妹:ところが休み明けの幼稚園でこの件を武勇伝のごとく語るM君に対し、やはり「ぼく」は醒めた目で言うの。

「あの中には人が入ってるんだよ。本物のわけはないでしょ?」

博士:可愛くないのー。

 あれから何度夏が来たのでしょうか。
『ティガ』や『ダイナ』を見る気にはなりません。
 伊集院さん、ぼくは大丈夫なんでしょうか?

1998年7月27日放送分

助手:『ティガ』、『ダイナ』というのはこの当時やっていたウルトラシリーズだね。

妹:そう、「子供の頃、子供らしさに欠けていた」という投書の中に「その当時に放映していた『ウルトラマン』について(見ていない、という内容とは言え)普通に言及があるのが象徴的よね。

博士:どういうことじゃ?

妹:だって、リスナーたちは『ティガ』や『ダイナ』について、解説抜きで通じる、ということだからよ。リスナーたちは「大人びた子供」が「子供時代の宿題」を残したまま大人になった存在だから、子供番組である『ウルトラマン』について詳しいのよ。それはオタク文化がある種の幼児性を残していることとも、パラレルね。

伊集院、アイツ先生にいじめられてんぞ!

博士:言いたいことはわからんでもないが、お前さん方、常にネタがオタク関連ばかりじゃな……。
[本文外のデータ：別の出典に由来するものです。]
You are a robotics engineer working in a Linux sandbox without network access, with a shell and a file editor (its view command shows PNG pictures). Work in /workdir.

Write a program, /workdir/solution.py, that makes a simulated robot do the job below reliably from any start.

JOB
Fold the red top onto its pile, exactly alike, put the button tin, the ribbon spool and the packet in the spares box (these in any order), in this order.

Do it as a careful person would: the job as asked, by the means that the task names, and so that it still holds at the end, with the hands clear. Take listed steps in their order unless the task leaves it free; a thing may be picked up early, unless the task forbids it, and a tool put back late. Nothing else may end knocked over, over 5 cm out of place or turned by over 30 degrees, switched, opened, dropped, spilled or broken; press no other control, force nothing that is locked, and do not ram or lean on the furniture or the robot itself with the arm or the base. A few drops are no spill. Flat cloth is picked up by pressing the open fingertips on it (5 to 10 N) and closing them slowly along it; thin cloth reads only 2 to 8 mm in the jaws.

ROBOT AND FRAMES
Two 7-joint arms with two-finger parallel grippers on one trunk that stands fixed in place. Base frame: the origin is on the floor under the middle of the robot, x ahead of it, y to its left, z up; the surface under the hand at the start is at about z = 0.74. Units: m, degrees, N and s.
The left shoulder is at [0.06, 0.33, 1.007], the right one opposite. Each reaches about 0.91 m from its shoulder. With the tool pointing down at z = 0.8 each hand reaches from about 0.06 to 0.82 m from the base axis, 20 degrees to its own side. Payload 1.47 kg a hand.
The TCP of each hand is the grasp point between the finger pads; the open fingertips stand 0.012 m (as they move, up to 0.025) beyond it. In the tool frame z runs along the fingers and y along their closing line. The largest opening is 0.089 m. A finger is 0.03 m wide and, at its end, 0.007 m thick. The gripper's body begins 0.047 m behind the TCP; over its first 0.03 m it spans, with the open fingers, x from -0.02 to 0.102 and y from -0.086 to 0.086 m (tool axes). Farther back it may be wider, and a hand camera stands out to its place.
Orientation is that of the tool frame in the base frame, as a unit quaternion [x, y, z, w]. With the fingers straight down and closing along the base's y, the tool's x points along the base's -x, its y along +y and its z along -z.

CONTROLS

妹:じゃ、他のネタも挙げてみましょうか? 母子家庭に育ったリスナーからの投書。これも自己認識が秀逸で、まず冒頭で、自分の「可哀想指数」が語られるの。

 母子家庭の子に対する世間の認識は、大抵「可哀相」というもので、恐らく可哀相指数にして70ぐらいに評価してると思います。
 しかし、3歳で父親を亡くしたかなりの筋金入りの母子家庭の子であるぼく自身は、5から10ぐらいと実感しています。

妹:そして話は小学校三年生の父の日に起きた事件へと移っていくわ。
「お父さんへの感謝の気持ちを作文用紙三枚に書いてください」。そんな宿題を出したのは新米の女性教師、宮崎先生。女子にも男子にも大人気の、品のいいお嬢さん風の美人。

 こんな時、ぼくは決まって皆の前で手を挙げてこう言い続けてきました。そしてこの日も。
「先生、お父さんの死んだ人はどうするんですか?」
「いない人」と言わず、「死んだ人」とどぎつい表現を使っていた理由は、ぼくに多少なりとも嫌な思いをさせた担任への、ささやかな復讐心があったかも知れません。

妹:ショックを受けた宮崎先生に、「ぼく」は次第に大人が困っていることへの妙な楽しさが沸いてきた。更に傷ついた演技を続ける「ぼく」に先生は混乱。やり過ぎに気づき、先生に謝ろうとした瞬間、加藤や清原といった友人たちが早まった狭義心から次々に言い出すの。

「先生、ぼくの父親は離婚していないけど、どうしたらいいんですか?」
「先生、ぼくの親父はガンであと一ヶ月で死ぬんですけど、どうしたらいいんですか?」
 ぼくは思いました。
 これ以上先生をなぶり続けて彼女が学校に来なくなったら、俺が一番悪い人になっちゃうよ。
 ……ったく、これが70と5のギャップってヤツだよ。

妹:ここで「ぼく」は既に被害者ぶって相手を攻撃することの卑劣さに気づいているけれども、友人たちはそれに乗っかって止まらなくなっちゃっているのね。そして見兼ねた女子がその見え透いたウソを糾弾、クラスは男女に分かれての大ゲンカに。